On Sun, 2008-10-19 at 20:22 +0100, Daniel P. Berrange wrote:
On Fri, Oct 17, 2008 at 11:58:15AM -0400, Ben Guthro wrote:
> Changes to the RPC protocol
>
> +struct remote_domain_event_ret {
> + remote_nonnull_domain dom;
> + int event;
> + unsigned long int callback;
> + unsigned long int user_data;
> +};
Using a 'unsigned long int' field to transmit the raw pointer feels a little
wrong to me. Could we have the client side pass a simple integer 'token' when
registering / unregistering, and have that 'token' passed back by the server
in the actual event. The client could use this token to lookup the callback
and user_data.
Hold on. We can (and IMO should) quite easily avoid both this lookup
and the passing of the callback pointer to the server:
Suppose we have the same client registered for two different domain
event callbacks.
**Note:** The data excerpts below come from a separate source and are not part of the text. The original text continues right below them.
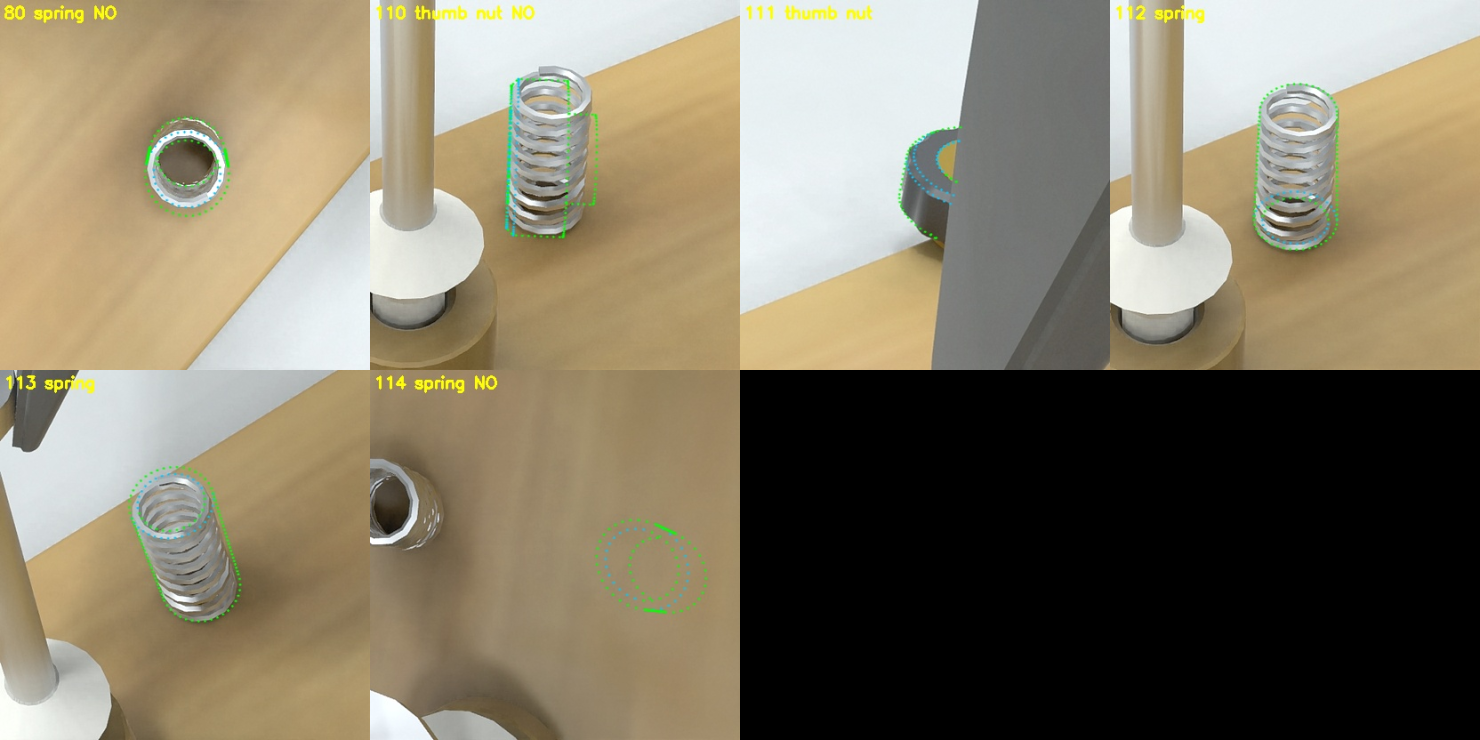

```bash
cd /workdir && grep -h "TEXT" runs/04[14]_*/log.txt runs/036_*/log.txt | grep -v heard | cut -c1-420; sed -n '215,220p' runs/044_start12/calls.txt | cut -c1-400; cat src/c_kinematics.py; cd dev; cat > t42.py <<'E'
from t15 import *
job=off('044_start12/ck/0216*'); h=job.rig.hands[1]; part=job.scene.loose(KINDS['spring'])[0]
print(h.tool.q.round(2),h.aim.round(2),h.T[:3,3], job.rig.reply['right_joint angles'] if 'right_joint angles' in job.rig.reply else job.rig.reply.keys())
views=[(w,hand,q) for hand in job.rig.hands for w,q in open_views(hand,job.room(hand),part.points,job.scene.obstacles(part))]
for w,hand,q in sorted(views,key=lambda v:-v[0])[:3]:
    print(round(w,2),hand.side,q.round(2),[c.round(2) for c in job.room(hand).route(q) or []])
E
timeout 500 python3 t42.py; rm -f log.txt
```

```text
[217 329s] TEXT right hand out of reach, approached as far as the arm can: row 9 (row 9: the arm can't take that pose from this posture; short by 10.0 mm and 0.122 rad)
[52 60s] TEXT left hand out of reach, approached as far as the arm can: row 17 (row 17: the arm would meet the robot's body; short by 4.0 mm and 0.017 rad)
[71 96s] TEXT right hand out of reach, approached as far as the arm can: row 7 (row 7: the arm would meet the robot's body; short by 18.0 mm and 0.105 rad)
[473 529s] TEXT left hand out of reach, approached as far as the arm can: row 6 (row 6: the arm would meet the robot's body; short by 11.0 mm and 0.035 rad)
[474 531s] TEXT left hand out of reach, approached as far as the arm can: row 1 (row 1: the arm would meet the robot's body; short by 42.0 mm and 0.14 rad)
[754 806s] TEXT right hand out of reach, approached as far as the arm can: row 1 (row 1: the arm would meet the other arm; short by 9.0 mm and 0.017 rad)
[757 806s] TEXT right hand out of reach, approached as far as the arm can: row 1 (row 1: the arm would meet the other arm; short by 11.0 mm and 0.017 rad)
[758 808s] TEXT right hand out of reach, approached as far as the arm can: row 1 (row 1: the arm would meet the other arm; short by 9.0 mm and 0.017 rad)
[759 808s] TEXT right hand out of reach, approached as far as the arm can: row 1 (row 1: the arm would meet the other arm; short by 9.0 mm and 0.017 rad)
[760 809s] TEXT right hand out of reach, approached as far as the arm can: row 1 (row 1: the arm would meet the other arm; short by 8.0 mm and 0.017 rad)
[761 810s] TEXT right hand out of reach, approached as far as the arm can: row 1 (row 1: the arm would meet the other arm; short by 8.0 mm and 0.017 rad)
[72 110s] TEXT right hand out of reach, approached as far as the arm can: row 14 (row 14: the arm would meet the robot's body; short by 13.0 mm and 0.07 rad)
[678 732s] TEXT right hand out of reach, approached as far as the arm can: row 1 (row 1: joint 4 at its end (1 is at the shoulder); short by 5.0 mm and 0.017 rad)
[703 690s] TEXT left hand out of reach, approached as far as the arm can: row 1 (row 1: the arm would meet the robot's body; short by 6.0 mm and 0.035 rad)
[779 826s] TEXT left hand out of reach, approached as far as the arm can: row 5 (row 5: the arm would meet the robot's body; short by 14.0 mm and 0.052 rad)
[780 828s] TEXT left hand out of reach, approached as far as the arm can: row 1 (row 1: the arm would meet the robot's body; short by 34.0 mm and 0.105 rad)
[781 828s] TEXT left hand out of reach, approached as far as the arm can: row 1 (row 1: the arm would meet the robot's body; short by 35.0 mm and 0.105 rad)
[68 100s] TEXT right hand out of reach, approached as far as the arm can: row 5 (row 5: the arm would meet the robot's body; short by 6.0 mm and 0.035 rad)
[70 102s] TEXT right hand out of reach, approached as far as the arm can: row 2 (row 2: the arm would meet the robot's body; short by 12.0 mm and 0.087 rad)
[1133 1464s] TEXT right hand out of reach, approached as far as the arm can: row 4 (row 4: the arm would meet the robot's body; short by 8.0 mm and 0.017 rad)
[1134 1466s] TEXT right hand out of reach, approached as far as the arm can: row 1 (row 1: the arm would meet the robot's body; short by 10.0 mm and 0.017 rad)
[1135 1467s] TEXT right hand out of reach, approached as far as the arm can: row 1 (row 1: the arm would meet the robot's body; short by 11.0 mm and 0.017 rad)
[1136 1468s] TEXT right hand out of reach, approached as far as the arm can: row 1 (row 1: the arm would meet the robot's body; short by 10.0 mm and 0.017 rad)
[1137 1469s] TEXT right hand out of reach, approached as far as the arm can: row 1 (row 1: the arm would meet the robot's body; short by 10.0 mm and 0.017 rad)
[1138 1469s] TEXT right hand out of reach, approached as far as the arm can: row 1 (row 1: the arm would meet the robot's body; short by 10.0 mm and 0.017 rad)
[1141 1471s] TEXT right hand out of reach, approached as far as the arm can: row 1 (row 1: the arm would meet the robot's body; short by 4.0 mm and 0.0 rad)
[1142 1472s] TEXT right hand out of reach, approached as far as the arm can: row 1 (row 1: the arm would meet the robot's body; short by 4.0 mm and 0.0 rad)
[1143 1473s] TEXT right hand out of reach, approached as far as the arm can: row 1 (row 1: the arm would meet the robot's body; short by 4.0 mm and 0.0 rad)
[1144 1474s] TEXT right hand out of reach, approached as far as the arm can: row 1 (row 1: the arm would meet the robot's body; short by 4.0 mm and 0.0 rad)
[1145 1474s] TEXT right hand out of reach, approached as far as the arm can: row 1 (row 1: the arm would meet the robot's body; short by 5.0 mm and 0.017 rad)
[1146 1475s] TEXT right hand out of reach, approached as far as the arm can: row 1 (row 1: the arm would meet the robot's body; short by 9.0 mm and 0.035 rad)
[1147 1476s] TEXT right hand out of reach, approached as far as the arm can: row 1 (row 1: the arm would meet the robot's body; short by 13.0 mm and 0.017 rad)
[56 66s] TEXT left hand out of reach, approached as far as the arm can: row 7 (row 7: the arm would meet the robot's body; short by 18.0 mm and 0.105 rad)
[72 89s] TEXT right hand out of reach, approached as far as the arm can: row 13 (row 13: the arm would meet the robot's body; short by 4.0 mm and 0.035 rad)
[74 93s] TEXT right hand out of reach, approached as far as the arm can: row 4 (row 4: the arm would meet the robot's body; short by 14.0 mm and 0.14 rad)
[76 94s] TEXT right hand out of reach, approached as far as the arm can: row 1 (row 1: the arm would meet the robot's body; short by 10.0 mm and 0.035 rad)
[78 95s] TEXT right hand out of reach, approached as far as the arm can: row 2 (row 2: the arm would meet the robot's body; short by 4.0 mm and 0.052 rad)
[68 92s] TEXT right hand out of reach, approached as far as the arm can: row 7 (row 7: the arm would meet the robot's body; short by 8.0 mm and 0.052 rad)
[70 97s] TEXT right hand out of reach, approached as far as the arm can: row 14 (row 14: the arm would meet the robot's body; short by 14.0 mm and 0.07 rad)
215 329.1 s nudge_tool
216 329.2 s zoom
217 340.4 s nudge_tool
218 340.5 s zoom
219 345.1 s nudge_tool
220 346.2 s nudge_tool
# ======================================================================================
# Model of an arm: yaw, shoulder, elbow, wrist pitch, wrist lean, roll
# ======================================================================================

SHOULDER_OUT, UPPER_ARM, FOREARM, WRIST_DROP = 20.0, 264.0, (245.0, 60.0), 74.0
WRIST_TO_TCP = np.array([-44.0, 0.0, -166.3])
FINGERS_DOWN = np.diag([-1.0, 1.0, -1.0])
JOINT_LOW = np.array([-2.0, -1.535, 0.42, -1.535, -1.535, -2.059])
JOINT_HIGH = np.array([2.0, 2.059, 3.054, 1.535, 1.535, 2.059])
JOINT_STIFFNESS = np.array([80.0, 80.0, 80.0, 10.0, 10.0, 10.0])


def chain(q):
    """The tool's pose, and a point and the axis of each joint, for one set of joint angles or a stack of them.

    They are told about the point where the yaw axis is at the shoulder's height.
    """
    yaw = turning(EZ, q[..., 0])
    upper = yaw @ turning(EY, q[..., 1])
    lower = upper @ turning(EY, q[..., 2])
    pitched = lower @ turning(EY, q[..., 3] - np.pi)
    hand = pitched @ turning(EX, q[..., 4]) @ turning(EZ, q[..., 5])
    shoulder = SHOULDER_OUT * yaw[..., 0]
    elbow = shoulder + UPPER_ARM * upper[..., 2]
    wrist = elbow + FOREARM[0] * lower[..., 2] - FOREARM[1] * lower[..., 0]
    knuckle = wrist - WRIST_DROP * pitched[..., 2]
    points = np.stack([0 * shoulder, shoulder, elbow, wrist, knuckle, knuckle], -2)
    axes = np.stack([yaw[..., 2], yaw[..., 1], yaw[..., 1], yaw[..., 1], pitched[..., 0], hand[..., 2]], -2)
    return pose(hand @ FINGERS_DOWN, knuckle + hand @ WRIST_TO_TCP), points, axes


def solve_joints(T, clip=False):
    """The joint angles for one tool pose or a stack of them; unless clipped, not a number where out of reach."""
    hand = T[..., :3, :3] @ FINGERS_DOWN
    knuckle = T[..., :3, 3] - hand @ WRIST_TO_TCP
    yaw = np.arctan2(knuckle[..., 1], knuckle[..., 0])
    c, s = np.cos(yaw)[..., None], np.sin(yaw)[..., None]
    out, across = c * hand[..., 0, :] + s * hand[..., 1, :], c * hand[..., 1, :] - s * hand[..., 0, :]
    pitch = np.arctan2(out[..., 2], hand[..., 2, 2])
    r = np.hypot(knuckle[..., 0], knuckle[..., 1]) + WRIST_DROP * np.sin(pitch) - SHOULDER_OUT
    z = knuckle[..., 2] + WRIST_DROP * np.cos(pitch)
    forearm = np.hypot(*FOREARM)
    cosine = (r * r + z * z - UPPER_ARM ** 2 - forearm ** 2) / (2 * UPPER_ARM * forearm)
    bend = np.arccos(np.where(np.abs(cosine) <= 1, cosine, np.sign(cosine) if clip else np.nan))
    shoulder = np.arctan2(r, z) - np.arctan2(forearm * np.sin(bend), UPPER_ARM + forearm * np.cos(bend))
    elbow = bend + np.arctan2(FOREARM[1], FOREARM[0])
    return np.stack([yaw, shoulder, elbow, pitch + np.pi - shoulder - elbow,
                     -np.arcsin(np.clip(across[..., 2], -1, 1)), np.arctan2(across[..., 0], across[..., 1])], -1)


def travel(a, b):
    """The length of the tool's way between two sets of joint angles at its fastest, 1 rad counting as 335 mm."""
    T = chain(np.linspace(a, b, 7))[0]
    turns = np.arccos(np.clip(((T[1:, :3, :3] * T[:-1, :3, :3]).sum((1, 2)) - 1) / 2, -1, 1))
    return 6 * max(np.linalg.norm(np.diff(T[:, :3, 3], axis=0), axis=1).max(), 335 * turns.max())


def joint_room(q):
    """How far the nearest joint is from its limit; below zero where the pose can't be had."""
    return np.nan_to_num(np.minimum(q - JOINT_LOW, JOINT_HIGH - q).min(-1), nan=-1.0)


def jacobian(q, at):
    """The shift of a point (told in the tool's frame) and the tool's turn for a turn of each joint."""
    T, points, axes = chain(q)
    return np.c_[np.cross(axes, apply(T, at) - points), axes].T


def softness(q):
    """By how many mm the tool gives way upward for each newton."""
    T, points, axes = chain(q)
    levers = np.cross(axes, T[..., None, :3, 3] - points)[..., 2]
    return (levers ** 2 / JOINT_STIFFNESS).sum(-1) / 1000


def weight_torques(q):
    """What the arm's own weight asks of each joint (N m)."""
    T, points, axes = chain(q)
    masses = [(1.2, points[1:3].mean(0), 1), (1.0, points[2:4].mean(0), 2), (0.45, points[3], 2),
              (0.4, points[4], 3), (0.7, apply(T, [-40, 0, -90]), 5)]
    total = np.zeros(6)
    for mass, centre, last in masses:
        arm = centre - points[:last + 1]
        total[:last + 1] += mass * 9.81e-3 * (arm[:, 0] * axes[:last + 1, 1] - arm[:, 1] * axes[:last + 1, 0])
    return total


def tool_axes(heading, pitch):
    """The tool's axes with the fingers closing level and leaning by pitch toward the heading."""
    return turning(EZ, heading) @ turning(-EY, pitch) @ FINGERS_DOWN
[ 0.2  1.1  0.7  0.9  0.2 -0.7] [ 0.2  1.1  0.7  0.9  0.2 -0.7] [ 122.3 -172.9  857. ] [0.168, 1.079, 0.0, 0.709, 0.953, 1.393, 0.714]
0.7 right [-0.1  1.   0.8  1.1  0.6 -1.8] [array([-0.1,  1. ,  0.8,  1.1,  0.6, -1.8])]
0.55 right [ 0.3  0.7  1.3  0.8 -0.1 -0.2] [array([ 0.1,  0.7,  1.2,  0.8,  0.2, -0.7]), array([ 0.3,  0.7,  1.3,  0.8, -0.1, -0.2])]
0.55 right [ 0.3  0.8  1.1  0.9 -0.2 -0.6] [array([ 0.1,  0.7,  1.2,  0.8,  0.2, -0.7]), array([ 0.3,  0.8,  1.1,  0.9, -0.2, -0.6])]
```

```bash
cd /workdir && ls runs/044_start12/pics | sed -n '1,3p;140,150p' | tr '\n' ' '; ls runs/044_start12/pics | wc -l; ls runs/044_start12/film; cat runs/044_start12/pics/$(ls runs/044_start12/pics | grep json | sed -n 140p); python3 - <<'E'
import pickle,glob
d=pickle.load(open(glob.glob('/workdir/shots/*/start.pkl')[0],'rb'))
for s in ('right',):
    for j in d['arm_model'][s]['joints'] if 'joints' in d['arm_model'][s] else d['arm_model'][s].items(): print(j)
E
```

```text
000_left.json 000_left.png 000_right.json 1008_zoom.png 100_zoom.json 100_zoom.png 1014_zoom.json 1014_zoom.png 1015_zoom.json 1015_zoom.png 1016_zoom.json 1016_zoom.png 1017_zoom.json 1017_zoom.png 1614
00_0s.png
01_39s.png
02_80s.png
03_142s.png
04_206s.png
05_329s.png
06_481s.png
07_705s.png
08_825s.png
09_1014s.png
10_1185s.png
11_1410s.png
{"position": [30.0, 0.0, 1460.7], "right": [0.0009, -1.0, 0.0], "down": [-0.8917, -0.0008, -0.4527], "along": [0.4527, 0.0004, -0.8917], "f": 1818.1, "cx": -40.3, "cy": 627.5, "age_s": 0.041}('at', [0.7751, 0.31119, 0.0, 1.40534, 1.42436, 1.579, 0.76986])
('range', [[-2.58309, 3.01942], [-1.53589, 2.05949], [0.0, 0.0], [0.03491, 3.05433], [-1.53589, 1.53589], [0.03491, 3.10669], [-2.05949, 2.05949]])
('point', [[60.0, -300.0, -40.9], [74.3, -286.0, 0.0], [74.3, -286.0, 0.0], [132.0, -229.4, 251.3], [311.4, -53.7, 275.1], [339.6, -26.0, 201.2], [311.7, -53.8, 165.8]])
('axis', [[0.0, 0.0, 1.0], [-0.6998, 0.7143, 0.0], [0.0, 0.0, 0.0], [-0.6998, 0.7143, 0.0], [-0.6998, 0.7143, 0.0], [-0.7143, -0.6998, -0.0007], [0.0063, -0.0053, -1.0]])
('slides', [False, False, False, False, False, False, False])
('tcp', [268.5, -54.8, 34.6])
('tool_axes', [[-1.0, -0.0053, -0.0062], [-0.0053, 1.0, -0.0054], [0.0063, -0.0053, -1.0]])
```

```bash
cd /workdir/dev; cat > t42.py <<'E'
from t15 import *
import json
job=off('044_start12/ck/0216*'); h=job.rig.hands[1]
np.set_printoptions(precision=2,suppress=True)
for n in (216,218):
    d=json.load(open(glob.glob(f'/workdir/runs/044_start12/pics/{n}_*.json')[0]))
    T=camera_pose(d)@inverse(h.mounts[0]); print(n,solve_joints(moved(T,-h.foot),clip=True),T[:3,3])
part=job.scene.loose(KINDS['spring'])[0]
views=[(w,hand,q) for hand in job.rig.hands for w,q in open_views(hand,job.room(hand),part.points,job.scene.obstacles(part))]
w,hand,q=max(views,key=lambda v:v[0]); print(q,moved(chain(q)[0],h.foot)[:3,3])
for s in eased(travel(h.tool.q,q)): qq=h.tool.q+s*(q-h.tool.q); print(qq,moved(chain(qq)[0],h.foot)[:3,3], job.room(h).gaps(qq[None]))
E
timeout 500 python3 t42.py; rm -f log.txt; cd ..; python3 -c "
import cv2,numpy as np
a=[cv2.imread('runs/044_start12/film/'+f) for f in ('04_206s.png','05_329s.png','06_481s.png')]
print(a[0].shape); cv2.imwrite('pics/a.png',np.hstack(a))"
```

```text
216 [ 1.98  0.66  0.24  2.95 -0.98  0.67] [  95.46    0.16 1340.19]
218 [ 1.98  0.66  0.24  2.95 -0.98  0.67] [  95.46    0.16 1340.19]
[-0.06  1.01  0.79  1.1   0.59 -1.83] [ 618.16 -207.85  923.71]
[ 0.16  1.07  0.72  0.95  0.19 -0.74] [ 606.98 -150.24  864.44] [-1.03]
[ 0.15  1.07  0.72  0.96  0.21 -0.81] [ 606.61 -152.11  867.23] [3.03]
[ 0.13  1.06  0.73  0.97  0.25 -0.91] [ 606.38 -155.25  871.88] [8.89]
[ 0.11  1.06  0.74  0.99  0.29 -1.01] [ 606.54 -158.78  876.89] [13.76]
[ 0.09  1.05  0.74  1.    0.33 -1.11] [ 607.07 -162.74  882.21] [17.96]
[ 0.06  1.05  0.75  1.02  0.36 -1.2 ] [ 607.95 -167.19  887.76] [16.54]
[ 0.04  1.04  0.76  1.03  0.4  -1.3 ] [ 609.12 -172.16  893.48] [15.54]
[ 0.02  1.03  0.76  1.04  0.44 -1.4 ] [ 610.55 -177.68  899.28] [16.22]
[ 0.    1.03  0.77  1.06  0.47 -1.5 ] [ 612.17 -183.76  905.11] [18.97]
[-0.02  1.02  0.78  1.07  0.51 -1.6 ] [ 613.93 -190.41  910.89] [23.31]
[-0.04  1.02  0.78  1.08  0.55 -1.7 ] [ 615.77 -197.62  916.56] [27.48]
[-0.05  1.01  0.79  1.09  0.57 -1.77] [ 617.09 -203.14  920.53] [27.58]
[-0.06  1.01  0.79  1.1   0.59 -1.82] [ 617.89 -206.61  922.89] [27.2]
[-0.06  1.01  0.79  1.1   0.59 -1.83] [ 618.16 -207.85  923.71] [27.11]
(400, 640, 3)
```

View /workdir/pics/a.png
In the current patch, the server will send two RPCs
per event, one for each callback (which the client then unmarshals,
casts, and calls).
But what if we sent just one RPC per event (& per client) and had the
client walk its list of callbacks (which we'll need to track on the
client side anyway, if we're not sending the data over the wire)? We
*always* make *all* the callbacks on the list, so there's no point in
making individual RPCs to fire off each callback individually. This
gets rid of the need to send callback/user_data over the wire, and also
doesn't require tokenization (which is all just extra overhead in this
case).
remote_domain_events_register/deregister_args structs will go away.
remoteDispatchhDomainEventsRegister/Deregister will simply inc/dec a
value, sending events only when the value is >0.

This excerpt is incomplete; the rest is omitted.